Comcast, Cox Slow BitTorrent Traffic All Day
narramissic writes "A study by the Max Planck Institute for Software Systems found that Comcast and Cox Communications are slowing BitTorrent traffic at all times of day, not just peak hours. Comcast was found to be interrupting at least 30% of BitTorrent upload attempts around the clock. At noon, Comcast was interfering with more than 80% of BitTorrent traffic, but it was also slowing more than 60% of BitTorrent traffic at other times, including midnight, 3 a.m. and 8 p.m. Eastern Time in the U.S., the time zone where Comcast is based. Cox was interfering with 100% of the BitTorrent traffic at 1 a.m., 4 a.m. and 5 a.m. Eastern Time. Comcast spokeswoman Sena Fitzmaurice downplayed the results saying, 'P-to-p traffic doesn't necessarily follow normal traffic flows.'"

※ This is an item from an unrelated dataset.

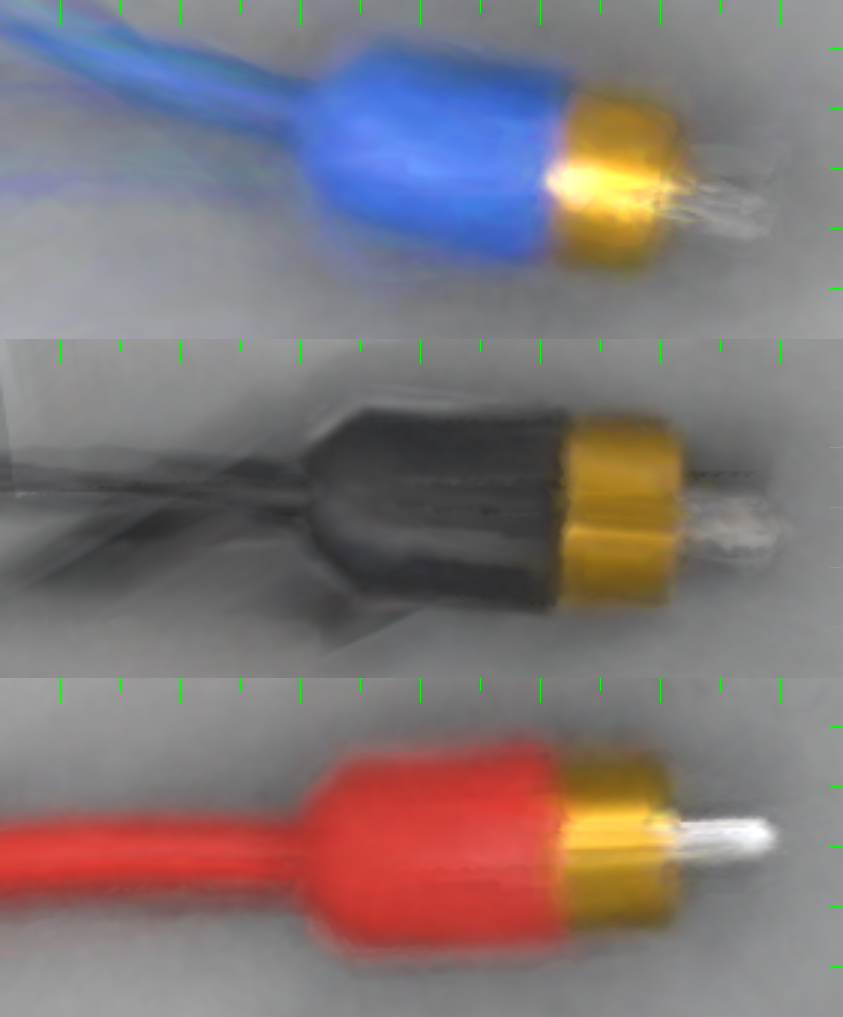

I'm paying for bandwidth, I should be able to use 100% of what I paid for. If their infrastructure can't handle it - maybe they should go back to selling tv.
It is horrible. My experience is that all of your internet traffic grinds to a halt while running a BitTorrent client for more than a couple hours. It takes forever to even load a web page. I usually have to kill my BitTorrent client and wait about five minutes for things to return to normal.
But that does not address you blocking any of the traffic.
'P-to-p traffic doesn't necessarily follow normal traffic flows.'
Nope it sure doesn't when you implement layer 4 filtering and then configure it to block/messwith/"delay" p2p apps. Who knew?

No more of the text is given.